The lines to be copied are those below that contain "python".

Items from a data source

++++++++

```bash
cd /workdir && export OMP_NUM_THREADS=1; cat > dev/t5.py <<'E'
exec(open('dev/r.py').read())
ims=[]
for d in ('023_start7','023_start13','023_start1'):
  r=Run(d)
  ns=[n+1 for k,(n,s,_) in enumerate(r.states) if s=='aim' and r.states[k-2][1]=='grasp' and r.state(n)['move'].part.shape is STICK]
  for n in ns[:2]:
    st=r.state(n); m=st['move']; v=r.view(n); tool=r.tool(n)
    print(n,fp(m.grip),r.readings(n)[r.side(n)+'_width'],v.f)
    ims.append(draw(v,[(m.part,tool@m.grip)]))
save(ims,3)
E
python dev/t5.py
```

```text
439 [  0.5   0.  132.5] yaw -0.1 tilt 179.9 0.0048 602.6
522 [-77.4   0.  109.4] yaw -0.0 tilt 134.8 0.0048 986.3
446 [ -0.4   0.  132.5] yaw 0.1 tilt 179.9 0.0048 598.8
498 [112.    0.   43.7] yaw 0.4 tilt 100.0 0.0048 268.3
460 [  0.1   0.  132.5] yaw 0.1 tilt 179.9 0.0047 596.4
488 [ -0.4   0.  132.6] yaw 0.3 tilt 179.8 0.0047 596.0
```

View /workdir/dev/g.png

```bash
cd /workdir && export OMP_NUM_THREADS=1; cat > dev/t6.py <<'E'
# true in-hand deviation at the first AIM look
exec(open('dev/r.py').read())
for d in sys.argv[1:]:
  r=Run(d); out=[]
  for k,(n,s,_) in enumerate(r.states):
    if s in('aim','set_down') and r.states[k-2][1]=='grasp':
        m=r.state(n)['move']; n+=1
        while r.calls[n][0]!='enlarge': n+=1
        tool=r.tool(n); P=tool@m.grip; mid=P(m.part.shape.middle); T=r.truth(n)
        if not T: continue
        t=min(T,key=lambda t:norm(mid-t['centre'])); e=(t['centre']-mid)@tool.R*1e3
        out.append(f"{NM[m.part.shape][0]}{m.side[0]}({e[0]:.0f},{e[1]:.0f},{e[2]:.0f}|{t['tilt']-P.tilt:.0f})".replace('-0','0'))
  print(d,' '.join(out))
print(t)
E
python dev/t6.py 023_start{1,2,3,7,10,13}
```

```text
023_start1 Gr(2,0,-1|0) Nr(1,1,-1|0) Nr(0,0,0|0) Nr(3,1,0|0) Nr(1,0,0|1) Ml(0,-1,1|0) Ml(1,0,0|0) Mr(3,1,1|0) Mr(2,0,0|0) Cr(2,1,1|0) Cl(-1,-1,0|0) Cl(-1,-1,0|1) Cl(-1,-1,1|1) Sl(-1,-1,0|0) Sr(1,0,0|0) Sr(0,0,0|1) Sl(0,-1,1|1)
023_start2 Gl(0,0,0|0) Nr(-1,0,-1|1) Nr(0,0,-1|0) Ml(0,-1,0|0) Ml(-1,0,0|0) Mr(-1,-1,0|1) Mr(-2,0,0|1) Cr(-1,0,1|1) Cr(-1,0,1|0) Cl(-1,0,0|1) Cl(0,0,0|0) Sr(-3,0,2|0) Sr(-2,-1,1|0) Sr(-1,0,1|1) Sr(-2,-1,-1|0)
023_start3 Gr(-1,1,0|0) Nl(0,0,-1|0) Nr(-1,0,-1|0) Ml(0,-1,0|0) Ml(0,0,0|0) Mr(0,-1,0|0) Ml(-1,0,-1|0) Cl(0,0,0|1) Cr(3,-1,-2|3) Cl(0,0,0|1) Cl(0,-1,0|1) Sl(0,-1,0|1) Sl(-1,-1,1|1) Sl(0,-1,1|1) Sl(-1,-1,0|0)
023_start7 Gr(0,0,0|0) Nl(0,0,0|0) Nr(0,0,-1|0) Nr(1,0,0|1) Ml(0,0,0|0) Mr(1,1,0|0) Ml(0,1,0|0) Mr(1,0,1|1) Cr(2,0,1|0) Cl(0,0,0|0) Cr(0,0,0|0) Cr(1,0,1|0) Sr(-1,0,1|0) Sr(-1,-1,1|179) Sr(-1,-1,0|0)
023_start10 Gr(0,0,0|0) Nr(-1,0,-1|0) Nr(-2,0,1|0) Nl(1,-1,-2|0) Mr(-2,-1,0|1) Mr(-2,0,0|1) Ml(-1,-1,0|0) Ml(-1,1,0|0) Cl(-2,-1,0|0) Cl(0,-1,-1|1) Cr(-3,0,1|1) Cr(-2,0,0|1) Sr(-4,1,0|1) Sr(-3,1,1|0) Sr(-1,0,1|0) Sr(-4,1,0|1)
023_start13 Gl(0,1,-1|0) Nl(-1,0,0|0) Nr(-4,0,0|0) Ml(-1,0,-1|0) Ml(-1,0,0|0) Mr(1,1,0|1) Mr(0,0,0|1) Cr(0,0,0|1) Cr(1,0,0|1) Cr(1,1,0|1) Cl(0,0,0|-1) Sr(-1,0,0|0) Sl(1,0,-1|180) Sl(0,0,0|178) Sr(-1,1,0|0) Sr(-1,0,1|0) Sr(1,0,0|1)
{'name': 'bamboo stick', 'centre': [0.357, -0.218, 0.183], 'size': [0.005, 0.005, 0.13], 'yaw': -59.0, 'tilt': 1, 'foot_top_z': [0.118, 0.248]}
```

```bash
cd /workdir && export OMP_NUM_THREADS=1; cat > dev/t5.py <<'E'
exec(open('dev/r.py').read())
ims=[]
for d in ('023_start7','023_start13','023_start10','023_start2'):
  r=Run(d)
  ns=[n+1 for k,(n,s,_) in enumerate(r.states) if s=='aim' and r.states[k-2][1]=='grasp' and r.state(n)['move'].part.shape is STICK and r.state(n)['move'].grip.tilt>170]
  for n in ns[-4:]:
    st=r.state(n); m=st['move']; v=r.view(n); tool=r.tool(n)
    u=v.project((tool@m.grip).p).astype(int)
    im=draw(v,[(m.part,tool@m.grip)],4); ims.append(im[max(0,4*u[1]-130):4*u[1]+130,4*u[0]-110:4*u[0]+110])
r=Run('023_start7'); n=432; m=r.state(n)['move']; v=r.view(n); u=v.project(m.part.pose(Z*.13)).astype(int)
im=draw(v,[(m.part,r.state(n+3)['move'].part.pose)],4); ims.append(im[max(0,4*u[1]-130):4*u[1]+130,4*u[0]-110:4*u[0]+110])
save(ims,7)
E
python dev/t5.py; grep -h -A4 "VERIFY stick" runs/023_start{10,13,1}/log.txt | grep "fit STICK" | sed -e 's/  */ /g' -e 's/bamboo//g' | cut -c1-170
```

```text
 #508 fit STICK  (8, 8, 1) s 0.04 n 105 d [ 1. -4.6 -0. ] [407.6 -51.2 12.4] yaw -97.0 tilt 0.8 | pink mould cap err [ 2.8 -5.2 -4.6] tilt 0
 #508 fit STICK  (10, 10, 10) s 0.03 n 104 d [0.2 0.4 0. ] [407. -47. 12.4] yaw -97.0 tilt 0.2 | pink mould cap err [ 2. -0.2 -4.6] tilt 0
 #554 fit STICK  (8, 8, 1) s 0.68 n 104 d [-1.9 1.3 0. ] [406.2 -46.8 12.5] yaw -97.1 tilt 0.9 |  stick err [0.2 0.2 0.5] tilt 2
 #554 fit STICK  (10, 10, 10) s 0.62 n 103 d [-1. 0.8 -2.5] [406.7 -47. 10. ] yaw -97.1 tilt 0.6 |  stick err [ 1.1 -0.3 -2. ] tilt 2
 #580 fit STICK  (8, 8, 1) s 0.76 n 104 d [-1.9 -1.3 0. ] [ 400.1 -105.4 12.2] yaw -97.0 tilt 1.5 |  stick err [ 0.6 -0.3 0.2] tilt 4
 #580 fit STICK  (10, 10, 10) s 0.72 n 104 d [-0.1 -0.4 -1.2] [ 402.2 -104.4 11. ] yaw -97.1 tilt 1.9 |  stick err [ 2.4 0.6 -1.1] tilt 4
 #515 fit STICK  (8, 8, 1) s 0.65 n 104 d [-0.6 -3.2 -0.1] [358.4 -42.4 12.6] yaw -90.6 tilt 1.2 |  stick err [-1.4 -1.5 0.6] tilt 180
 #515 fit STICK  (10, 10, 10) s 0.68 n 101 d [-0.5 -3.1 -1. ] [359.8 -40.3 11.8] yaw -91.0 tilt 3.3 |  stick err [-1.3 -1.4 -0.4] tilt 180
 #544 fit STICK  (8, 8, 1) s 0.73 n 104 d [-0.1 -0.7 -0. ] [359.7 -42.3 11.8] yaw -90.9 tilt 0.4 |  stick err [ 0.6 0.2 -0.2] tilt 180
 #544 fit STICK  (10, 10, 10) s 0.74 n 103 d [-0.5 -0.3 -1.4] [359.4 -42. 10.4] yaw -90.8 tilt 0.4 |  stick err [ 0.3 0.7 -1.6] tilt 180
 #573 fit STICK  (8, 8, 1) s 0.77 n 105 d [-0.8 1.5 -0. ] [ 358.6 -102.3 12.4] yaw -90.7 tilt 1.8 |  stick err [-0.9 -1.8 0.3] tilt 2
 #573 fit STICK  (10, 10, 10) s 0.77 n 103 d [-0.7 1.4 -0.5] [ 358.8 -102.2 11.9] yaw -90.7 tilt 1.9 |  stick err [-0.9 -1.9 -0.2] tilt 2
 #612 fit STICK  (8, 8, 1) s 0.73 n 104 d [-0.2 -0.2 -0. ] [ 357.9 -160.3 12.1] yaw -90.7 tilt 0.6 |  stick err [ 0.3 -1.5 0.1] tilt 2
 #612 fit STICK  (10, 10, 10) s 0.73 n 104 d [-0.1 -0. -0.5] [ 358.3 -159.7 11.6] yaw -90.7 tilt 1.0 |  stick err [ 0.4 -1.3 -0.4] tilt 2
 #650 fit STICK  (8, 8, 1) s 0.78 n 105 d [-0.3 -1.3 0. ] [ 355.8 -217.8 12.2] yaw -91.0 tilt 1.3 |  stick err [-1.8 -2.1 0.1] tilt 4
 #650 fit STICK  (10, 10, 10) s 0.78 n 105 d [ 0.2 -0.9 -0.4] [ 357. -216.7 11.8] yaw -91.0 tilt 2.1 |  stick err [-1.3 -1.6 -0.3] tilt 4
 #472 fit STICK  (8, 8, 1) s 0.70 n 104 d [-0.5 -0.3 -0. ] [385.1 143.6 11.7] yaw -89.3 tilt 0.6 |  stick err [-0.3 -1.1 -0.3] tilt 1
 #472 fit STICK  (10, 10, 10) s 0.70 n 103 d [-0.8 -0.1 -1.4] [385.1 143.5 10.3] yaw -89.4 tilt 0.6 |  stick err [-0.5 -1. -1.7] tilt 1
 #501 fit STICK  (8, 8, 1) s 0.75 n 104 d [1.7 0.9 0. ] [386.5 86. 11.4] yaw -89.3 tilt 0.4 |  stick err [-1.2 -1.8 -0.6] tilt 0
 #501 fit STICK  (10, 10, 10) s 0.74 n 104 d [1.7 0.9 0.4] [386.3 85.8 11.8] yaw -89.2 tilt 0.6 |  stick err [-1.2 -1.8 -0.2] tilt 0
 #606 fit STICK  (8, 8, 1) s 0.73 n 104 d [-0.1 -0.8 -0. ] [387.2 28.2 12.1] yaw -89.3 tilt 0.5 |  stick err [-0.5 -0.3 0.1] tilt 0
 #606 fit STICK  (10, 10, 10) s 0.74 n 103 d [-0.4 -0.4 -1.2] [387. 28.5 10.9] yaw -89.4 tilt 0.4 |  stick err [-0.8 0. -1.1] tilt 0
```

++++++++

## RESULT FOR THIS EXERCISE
python dev/t5.py
python dev/t6.py 023_start{1,2,3,7,10,13}
python dev/t5.py; grep -h -A4 "VERIFY stick" runs/023_start{10,13,1}/log.txt | grep "fit STICK" | sed -e 's/  */ /g' -e 's/bamboo//g' | cut -c1-170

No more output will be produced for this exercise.